Although its wide mouth gape may be well suited to eating benthic prey, consumption of varying types of prey by cardinalfishes with different mouth shapes appears in reality to be better correlated with varying availability (i.e. many mouth shapes can still make generalist species).

=== Reproduction ===
O. cyanosoma is a paternal mouthbrooder. This is likely to be a more important reason for the sexual dimorphism shown by the male's wider gape and more protruding lower jaw, than is its prey specificity. A bigger mouth allows for more eggs to be protected from predation, and for better water circulation (for oxygenation in both eggs and parent).

Pair bonding in O. cyanosoma does not appear to provide the expected genetic benefits of monogamy, indeed like many pair bonding fishes in its family, predation seems to have driven it rather than reproductive exclusivity.

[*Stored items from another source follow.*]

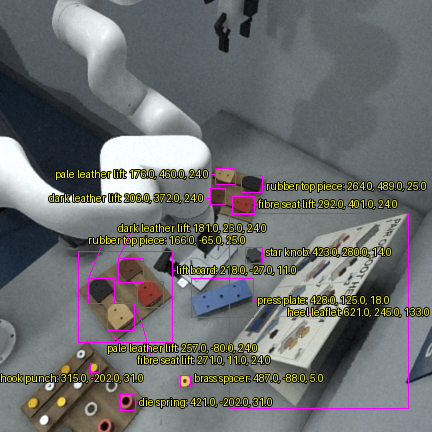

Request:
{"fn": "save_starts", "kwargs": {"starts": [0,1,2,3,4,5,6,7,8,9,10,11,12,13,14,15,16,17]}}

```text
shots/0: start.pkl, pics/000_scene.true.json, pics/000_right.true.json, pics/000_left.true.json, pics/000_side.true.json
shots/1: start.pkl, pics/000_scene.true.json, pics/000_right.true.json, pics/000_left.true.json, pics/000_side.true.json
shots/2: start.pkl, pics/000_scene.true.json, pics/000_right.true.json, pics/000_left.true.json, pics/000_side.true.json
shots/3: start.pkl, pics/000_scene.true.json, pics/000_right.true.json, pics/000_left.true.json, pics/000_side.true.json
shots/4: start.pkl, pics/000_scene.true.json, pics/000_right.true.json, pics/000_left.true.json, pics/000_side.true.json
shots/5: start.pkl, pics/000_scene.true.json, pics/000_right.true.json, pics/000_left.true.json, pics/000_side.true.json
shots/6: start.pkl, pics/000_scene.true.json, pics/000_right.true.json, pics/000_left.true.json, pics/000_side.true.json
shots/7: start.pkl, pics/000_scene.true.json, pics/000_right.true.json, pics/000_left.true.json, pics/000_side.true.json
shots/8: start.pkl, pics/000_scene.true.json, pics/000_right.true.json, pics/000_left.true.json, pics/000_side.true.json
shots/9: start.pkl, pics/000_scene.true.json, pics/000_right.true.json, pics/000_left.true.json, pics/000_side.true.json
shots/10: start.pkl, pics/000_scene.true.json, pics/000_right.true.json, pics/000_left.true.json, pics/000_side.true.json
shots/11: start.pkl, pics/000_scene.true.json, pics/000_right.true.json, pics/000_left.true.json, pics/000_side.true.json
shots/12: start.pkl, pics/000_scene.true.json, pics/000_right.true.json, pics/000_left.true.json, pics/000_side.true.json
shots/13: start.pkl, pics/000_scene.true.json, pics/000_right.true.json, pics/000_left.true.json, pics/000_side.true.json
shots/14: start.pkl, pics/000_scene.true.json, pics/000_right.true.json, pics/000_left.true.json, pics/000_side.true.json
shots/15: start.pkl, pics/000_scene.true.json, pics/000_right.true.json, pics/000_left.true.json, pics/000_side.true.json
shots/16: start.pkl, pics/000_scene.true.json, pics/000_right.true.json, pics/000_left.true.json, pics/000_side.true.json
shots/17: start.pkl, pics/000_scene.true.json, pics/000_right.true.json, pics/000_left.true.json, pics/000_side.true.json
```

== Importance to humans ==

=== Tourism ===
Often stationary and visible low on the reef during the day time, aggregations of O. cyanosoma add to the captivating underwater pallette enjoyed by recreational Scuba divers, whose presence also contributes significantly to local economies in often poorer tropical countries.

=== Aquariums ===
Export of live specimens contributes to the enjoyment of marine aquarium hobbyists, which if managed appropriately, can also benefit local, often poorer, communities.

=== Research ===
O. cyanosoma has been used as a laboratory experimental animal to test what might happen to marine life by the year 2100, given predicted atmospheric levels of carbon dioxide. It appears that the negative effects on fish metabolic rate (and related survival) of ocean acidification caused by extra carbon dioxide dissolution could be equivalent to an extra 3 °C of water temperature (which global warming is already causing). Reef fish populations in higher (cooler) latitudes appear to have more capacity to cope with rising temperatures and acidification than those nearer the equator.